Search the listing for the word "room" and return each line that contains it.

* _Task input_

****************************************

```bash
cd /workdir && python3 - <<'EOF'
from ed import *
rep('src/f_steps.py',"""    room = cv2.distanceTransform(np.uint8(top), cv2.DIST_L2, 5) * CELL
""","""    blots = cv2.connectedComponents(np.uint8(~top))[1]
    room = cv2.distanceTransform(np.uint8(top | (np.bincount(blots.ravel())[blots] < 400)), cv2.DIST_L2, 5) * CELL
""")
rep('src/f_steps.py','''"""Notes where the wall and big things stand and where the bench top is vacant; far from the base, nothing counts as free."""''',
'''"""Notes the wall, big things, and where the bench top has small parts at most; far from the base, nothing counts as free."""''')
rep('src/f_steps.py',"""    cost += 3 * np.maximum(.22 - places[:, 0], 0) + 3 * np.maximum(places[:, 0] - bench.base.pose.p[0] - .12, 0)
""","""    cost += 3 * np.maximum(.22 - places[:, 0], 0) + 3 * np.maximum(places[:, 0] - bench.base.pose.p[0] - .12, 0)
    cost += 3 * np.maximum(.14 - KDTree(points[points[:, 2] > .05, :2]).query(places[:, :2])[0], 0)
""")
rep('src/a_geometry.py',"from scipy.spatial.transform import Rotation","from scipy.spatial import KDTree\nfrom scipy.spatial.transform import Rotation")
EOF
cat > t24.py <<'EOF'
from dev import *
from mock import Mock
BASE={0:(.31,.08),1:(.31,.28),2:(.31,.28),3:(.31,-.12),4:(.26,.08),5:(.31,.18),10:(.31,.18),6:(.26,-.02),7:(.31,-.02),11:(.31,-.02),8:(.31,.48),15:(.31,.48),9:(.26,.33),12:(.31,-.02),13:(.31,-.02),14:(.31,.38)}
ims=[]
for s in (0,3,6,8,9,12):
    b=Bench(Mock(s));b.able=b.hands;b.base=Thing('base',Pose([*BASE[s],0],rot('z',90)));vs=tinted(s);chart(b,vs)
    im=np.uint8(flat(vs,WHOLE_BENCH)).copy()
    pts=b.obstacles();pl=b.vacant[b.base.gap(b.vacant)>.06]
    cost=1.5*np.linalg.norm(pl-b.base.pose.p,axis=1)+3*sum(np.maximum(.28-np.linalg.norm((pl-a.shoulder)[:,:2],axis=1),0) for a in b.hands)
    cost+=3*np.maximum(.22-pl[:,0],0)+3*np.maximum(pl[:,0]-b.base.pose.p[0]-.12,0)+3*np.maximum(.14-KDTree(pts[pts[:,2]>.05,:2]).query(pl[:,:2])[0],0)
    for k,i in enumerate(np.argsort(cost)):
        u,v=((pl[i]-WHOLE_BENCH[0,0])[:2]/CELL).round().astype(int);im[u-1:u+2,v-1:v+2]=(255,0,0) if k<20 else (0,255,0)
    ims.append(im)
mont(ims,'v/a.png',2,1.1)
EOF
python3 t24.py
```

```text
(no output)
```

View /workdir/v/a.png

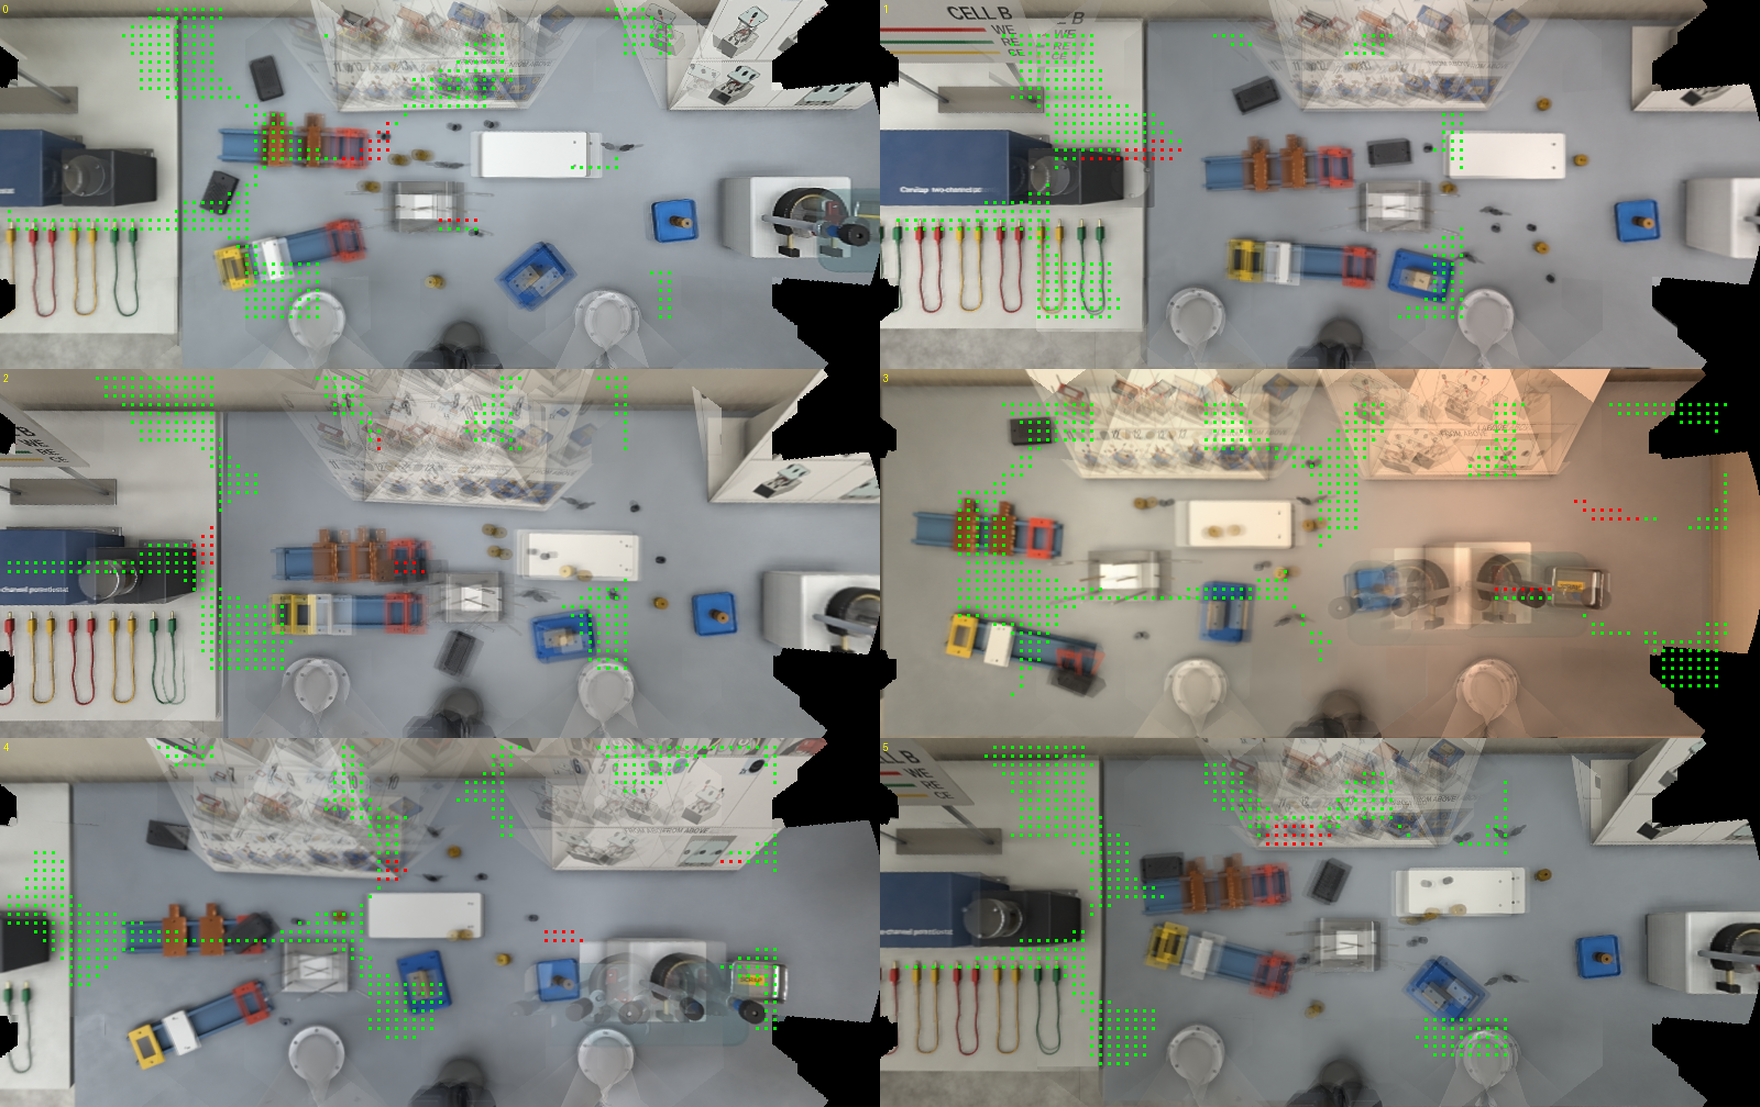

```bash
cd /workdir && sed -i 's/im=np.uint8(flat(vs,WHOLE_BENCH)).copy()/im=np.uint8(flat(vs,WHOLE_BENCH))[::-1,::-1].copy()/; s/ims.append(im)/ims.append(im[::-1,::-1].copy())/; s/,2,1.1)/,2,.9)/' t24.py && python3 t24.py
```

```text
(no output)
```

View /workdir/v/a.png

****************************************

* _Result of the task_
rep('src/f_steps.py',"""    room = cv2.distanceTransform(np.uint8(top), cv2.DIST_L2, 5) * CELL
    room = cv2.distanceTransform(np.uint8(top | (np.bincount(blots.ravel())[blots] < 400)), cv2.DIST_L2, 5) * CELL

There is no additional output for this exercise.